United States District Court, Northern District of Georgia
Feb 19, 2021
CRIMINAL ACTION 1:19-CR-435-AT-RDC (N.D. Ga. Feb. 19, 2021)

Opinion

CRIMINAL ACTION 1:19-CR-435-AT-RDC

02-19-2021

UNITED STATES OF AMERICA v. CAOJO DETORI STEWARD, A/K/A “D-BOY, ” A/K/A “D, ” JERON DAMANI GEORGE, WILLIAM RIVERS, DEMETRIUS LEWIS, A/K/A/ “JUNIOR, ” AND MONTRESE DENTAY GOODWIN, A/K/A “MAN-MAN” Defendants.


FINAL REPORT AND RECOMMENDATION

REGINA D. CANNON United States Magistrate Judge

Re: Government's Motion for Reconsideration

This matter is before the Court on Plaintiff's Motion for Reconsideration of Defendants' Motions for Disclosure of Confidential Informants/Sources of Information.[Doc. 135]. Defendant Caojo Steward filed a motion seeking disclosure and access to the confidential informant on July 2, 2020. [Doc. 103]. On the same day, Defendant Montrese Goodwin filed a motion to reveal the identity of the confidential informant and two sources of information - “SOI-2” and “SOI-4.” [Doc. 95]. On July 28, 2020, Defendant Jeron George also filed a motion requesting the identification and location of the confidential informant and a person who was a source of information in order “to fully prepare his defense” and “to assure they can be subpoenaed for court proceedings.” [Doc. 114].
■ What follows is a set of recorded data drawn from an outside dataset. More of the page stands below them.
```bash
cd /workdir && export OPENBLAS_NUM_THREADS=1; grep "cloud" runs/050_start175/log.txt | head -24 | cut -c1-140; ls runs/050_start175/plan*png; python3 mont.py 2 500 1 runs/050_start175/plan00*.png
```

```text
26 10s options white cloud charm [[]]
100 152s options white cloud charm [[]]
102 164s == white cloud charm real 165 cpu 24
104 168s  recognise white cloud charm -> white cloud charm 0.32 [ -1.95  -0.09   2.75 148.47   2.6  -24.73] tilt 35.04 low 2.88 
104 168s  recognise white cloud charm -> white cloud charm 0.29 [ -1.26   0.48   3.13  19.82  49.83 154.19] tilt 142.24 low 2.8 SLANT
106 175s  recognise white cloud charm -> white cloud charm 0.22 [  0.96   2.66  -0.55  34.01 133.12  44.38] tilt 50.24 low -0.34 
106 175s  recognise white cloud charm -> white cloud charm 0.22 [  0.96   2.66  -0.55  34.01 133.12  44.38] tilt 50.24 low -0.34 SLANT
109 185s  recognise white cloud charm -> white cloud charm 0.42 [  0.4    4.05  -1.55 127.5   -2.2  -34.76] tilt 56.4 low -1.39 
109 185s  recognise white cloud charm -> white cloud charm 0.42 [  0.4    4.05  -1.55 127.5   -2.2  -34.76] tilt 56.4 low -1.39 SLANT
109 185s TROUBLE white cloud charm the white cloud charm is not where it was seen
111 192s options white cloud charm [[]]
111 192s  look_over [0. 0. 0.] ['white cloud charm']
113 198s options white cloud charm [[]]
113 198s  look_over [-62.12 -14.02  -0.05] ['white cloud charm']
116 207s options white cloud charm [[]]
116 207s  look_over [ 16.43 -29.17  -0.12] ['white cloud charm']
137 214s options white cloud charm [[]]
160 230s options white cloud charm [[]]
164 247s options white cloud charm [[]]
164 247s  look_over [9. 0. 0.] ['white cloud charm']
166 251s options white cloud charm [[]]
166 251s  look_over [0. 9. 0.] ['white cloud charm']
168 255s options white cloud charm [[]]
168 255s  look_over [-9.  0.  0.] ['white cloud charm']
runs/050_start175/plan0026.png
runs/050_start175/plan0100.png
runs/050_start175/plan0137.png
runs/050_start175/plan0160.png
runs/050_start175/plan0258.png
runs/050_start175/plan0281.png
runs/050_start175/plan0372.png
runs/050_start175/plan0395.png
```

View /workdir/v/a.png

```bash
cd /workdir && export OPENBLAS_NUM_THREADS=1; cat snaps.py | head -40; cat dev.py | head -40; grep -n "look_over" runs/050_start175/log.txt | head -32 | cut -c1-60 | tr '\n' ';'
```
These motions were considered by the undersigned during a pretrial conference held on July 31, 2020. [R.118]. Over the government's objection, this Court granted all three motions for disclosure, ordering the Government to disclose the identity and location of the confidential informant and the sources of information by September 14, 2020. The Government filed a motion requesting reconsideration of this Order on September 13, 2020. [Doc. 135]. On January 7, 2021, this Court held a hearing to address the Government's motion and the subsequent responses filed by the Defendants. [Docs. 141, 142, 161]. Following review of Plaintiff's motion, the Defendants' replies, and the transcript of the hearing [Doc. 175], this matter is now ripe for judicial review.

Factual and procedural background

Caojo Steward, Jeron George, William Rivers, Demetrius Lewis, and Montrese Goodwin are named in a ten count Indictment with conspiracy to distribute controlled substances, attempted Hobbs Act Robbery, assault and various firearms offenses. [Doc. 36]. Mr. Steward is charged with distribution of a controlled substance on or about August 21, 2019 (Count 1) and on or about September 4, 2019 (Count 2). [Doc. 36]. Mr. Steward and Mr. George are charged with conspiracy to distribute a controlled substance between a date unknown to the Grand Jury through on or about October 8, 2019 (Count 3) and possession with intent to distribute a controlled substance on or about October 8, 2019 (Count 4). Mr. Steward, Mr. Rivers, Mr. Lewis and Mr. Goodwin are charged with attempted Hobbs Act Robbery on or about October 8, 2019 (Count 5). Lastly, Mr. Rivers, Mr. Lewis and Mr. Goodwin are charged in Counts 6-10 which allege unlawful possession of firearms and assault charges that occurred immediately following the attempted robbery. (Id.).

This Indictment is based on a drug trafficking investigation conducted by agents with the Atlanta-Carolina's High Intensity Drug Trafficking Area Program ("HIDTA"). [Criminal Compliant, 1:19-MJ-876; Doc. 1 at 4]. The agents utilized a confidential source (“CS”) to purchase cocaine from Mr. Steward, who lived in Apartment 209 located at 1090 Hollywood Road in Atlanta. On August 21 and September 4, 2019, the CS successfully purchased cocaine from Mr. Steward. (Id.).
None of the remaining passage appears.